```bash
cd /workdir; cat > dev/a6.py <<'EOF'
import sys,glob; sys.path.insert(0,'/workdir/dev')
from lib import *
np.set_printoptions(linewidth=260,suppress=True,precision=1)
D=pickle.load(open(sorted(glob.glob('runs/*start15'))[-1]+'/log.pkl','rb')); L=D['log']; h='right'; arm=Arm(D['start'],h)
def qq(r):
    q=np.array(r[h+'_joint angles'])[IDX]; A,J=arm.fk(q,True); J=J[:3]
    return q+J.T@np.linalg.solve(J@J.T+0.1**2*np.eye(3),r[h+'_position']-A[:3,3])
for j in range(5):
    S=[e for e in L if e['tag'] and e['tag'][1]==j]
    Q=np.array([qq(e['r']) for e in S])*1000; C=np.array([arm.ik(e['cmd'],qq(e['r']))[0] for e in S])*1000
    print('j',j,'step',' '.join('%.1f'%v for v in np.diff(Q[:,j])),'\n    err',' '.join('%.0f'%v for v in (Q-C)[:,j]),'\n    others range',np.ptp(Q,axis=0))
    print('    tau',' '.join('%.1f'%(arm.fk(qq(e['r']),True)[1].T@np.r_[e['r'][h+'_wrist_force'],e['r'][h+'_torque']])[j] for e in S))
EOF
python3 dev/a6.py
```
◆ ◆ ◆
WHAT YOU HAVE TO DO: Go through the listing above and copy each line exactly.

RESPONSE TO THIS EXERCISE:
```bash
cd /workdir; cat > dev/a6.py <<'EOF'
import sys,glob; sys.path.insert(0,'/workdir/dev')
from lib import *
np.set_printoptions(linewidth=260,suppress=True,precision=1)
D=pickle.load(open(sorted(glob.glob('runs/*start15'))[-1]+'/log.pkl','rb')); L=D['log']; h='right'; arm=Arm(D['start'],h)
def qq(r):
    q=np.array(r[h+'_joint angles'])[IDX]; A,J=arm.fk(q,True); J=J[:3]
    return q+J.T@np.linalg.solve(J@J.T+0.1**2*np.eye(3),r[h+'_position']-A[:3,3])
for j in range(5):
    S=[e for e in L if e['tag'] and e['tag'][1]==j]
    Q=np.array([qq(e['r']) for e in S])*1000; C=np.array([arm.ik(e['cmd'],qq(e['r']))[0] for e in S])*1000
    print('j',j,'step',' '.join('%.1f'%v for v in np.diff(Q[:,j])),'\n    err',' '.join('%.0f'%v for v in (Q-C)[:,j]),'\n    others range',np.ptp(Q,axis=0))
    print('    tau',' '.join('%.1f'%(arm.fk(qq(e['r']),True)[1].T@np.r_[e['r'][h+'_wrist_force'],e['r'][h+'_torque']])[j] for e in S))
EOF
python3 dev/a6.py
```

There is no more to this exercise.